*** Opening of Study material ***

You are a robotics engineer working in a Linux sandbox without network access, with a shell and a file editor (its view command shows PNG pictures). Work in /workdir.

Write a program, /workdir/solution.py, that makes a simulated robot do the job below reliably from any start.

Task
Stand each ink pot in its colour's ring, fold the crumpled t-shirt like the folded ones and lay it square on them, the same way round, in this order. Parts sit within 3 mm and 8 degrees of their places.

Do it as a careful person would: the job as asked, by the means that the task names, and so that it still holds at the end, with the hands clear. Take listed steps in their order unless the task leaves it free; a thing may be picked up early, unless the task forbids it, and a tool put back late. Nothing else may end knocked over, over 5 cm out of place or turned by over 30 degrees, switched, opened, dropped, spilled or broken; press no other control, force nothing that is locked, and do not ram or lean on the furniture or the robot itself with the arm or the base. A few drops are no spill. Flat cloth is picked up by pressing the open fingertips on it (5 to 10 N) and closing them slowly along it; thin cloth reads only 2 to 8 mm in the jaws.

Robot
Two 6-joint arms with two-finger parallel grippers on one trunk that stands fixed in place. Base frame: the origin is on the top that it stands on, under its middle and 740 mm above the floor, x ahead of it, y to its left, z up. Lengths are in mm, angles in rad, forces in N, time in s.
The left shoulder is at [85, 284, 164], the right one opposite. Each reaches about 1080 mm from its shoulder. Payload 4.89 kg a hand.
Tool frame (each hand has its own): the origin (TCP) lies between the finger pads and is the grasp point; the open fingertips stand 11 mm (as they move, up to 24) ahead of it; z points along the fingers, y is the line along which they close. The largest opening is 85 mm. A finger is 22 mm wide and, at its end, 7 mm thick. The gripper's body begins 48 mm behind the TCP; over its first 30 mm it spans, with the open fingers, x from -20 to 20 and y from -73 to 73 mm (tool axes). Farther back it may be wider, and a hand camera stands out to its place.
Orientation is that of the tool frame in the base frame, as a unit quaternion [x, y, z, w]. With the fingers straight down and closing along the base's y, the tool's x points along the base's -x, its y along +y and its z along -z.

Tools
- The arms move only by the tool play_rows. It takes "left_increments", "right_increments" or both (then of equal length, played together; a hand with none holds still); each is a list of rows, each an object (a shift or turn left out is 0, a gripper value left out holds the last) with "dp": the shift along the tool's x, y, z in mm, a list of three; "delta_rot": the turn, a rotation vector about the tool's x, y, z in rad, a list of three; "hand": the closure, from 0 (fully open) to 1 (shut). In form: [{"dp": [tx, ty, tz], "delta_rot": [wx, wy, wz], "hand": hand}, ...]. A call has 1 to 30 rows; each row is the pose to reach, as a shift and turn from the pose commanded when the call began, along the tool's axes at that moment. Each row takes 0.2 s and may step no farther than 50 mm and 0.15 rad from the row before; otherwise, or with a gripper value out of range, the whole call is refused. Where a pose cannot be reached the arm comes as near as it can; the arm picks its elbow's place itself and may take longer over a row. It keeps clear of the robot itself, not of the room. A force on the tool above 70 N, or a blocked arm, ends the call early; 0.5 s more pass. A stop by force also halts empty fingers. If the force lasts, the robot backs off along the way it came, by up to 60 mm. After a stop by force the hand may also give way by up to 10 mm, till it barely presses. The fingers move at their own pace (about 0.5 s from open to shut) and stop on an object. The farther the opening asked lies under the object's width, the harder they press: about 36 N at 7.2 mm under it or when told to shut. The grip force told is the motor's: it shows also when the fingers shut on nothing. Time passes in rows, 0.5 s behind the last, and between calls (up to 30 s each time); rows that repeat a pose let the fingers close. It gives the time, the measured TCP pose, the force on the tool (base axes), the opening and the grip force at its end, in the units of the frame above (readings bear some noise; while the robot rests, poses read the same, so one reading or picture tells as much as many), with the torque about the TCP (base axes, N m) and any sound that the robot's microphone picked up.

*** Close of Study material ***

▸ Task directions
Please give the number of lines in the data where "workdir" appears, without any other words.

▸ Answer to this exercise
2